Women have faced severe discrimination in the STEM field. However this has not stopped many brave women who paved the way for other women. They took on being, in some way, a first in STEM.

Lillian Gilbreth began her career with her husband inventing a time and motion study. They would analyze ways to lessen human error, make tasks more efficient, and increase the safety and satisfaction of workers. After her husband’s death she went onto become the first female engineering professor at Purdue. She also became the author of the first book to combine psychology and parts of management theory. Furthermore she was the first woman elected for the national academy of engineering

Edith Clarke was the first female electrical engineer in the United States to hold a professional position. She began as a math teacher but after becoming ill she made the decision to return to school. She decided to study engineering. She would attend MIT and earn a masters in electrical engineering. She struggled finding work but nothing discouraged her. She would go on to invent the graphing calculator.

Ellen Ochoa was an astronaut through the Johnson Space center. She served on the nine day mission, STS-56 on the space shuttle Discovery. She was the first Hispanic woman to go to space. She would have a grand total of four times in space and logged almost 1000 hours in space. She would later serve as the director of a Johnson Space center. She was the first Hispanic person and second woman to hold this position.

Katherine Johnson was one of the first African American students at West Virginia university where she enrolled in their graduate math program. She began working at the national advisory committee for aeronautics, she dealt with mathematical calculations. Her and the other women part of this program were essential for the early U.S. space program. The national advisory committee for aeronautics would later be incorporated into the national aeronautics and space administration. She would go on to play an important role in NASA’s Mercury program. She calculated the path for freedom 7, the space act that carried the first American astronaut into space, and calculated when and where to launch the rocket for Apollo 11, which launched the first men to the moon.

Ada Lovelace was an English mathematician who has become known as the first computer programmer. Ada hypothesized that an automatic digital computer created by Charles Babbage could be programmed to follow a list of instructions. These ideas helped inspire Alan Turing’s work on the first modern computers. She is considered the first person to acknowledge that computers could be used for more than mathematical calculations.

Elizabeth Blackwell was the first woman in America to revive a medical degree. She decided to pursue medicine after a dying friend said it would have been better if she had a female physician. At the time there were few medical colleges and none that accepted women. In spite of this she applied to Geneva college. This admission stemmed from a joke but that did not stop her. She would revive her medical degree. Furthermore she would go on to establish her own dispensary and medical college for women.

Dr.
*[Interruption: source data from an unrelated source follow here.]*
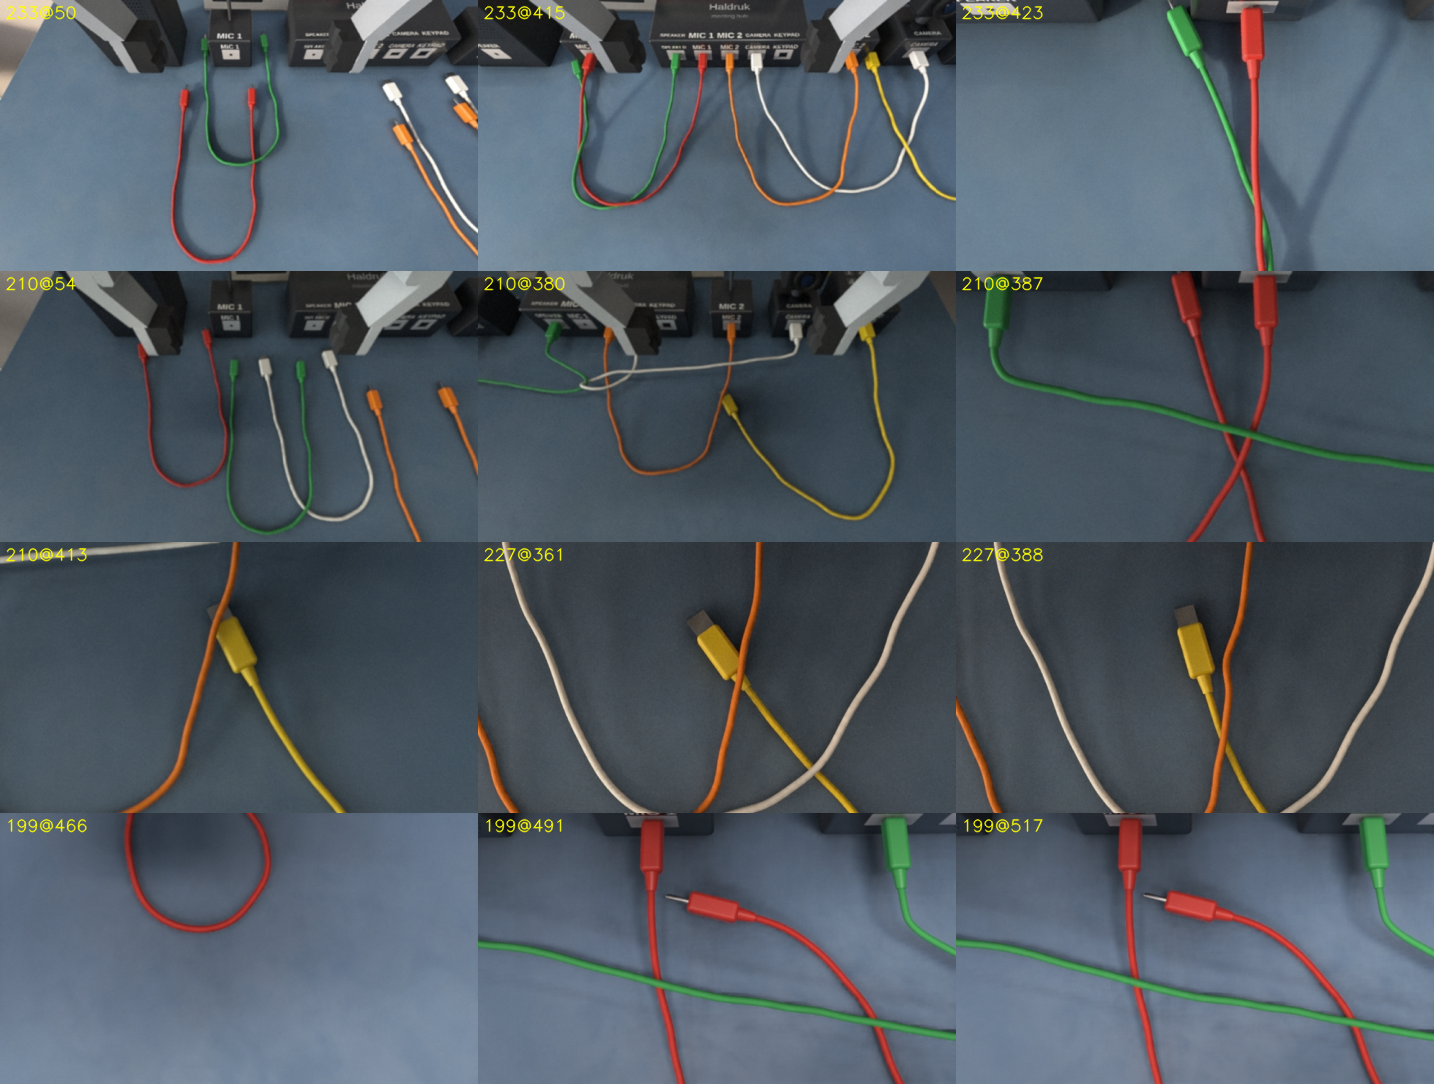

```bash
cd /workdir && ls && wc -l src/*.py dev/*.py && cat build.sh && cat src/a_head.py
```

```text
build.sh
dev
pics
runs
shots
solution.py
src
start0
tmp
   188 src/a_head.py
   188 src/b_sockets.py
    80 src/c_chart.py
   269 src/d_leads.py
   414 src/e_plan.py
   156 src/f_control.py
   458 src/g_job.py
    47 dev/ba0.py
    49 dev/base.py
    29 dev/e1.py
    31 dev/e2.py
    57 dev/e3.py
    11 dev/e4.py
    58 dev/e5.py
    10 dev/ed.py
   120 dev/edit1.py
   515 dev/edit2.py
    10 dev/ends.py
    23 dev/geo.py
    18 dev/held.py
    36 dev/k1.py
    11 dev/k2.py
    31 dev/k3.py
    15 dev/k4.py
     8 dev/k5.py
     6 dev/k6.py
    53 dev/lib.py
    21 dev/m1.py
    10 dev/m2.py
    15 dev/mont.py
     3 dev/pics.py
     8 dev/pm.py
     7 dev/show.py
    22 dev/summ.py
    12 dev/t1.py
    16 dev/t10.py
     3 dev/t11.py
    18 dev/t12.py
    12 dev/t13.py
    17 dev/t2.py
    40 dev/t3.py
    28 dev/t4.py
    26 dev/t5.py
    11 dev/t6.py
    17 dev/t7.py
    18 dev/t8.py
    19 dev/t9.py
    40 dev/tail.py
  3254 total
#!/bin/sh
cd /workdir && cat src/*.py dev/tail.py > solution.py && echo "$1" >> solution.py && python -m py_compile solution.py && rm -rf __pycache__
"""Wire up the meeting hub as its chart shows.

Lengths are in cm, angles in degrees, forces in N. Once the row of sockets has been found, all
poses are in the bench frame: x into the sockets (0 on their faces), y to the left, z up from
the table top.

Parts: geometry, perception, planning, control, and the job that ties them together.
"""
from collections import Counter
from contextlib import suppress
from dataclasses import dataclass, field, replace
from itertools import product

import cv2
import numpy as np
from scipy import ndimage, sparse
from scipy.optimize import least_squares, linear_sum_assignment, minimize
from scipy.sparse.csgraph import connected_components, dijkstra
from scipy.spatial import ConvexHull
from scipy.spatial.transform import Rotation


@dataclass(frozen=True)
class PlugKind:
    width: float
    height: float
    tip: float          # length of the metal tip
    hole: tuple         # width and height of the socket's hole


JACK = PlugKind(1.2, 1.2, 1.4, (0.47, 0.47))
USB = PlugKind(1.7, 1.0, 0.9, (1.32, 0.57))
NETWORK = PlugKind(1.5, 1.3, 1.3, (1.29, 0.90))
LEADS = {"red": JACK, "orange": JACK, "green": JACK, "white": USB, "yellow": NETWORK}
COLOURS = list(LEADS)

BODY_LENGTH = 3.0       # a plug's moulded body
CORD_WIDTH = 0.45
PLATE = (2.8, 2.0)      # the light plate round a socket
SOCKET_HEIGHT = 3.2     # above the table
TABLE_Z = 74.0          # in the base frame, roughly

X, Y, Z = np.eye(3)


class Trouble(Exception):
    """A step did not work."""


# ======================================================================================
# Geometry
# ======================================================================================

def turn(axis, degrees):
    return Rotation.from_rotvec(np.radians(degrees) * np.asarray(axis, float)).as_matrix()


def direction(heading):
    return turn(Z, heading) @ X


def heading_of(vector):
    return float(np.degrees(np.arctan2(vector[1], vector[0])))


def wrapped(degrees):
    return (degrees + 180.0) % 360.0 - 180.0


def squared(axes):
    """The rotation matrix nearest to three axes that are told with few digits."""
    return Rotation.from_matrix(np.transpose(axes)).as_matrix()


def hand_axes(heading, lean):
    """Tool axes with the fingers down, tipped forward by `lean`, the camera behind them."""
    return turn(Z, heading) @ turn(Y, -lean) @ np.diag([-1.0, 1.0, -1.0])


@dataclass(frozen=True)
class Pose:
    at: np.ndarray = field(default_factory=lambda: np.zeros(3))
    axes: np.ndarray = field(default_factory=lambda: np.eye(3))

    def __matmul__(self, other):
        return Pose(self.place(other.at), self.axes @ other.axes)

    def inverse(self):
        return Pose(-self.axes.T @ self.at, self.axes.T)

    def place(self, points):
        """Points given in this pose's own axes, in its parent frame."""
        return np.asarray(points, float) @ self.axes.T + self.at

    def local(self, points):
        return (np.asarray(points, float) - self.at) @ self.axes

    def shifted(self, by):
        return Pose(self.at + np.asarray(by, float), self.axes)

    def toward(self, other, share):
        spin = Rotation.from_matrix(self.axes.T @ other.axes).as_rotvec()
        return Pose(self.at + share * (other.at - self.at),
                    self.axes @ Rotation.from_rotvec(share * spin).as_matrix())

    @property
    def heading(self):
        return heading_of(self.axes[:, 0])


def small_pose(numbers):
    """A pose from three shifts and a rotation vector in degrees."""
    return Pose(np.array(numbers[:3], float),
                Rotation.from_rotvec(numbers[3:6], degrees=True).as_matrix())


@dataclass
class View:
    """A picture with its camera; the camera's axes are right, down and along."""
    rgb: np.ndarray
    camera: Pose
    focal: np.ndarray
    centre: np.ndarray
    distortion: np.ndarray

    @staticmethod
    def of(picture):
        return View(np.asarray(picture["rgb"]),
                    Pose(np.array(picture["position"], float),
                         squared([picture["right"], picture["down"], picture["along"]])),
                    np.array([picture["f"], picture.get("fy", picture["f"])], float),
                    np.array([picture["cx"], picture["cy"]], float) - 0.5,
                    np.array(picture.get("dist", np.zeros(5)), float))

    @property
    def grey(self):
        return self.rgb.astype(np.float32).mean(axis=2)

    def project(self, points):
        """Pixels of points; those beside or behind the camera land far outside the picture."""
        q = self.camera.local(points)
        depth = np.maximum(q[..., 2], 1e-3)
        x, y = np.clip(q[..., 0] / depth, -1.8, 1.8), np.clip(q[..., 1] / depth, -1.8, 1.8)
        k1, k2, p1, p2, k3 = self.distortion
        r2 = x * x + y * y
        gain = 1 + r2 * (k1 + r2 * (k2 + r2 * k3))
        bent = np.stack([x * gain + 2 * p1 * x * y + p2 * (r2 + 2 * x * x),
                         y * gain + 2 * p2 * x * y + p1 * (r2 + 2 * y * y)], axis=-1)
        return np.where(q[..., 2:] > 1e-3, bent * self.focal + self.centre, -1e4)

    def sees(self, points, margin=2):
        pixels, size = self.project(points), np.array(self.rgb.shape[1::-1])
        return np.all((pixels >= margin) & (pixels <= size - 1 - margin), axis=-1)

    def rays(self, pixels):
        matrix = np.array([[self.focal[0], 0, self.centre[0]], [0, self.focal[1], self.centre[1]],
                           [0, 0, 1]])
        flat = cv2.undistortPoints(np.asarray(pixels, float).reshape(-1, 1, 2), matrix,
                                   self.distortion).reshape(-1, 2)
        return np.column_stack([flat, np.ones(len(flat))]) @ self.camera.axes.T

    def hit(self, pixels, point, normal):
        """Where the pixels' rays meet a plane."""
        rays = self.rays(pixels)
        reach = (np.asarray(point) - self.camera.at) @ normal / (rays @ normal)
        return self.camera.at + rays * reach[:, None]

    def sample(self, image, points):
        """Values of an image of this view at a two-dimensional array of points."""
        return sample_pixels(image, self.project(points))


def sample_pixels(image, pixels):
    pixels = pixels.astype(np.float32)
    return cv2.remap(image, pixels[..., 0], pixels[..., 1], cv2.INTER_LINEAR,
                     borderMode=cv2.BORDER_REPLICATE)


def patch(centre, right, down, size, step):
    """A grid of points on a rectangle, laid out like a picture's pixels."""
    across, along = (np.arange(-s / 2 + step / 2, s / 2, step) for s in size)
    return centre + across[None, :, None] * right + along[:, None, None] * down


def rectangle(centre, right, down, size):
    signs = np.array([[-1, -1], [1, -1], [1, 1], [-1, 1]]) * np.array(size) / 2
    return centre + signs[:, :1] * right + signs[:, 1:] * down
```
Susan La Flesche Picotte was a Native American who went on to attend Women’s Medical College of Pennsylvania. If she graduated she would become America’s first Native American doctor. She was not allowed to vote as a woman and craved discrimination based on being a Native American. Nonetheless she graduated as valedictorian. She would then return to the Omaha reservation and serve as the only doctor for over 1200 across more than 400 miles. Later on with the help of her husband and donations she created the first hospital not funded by the government on a reservation.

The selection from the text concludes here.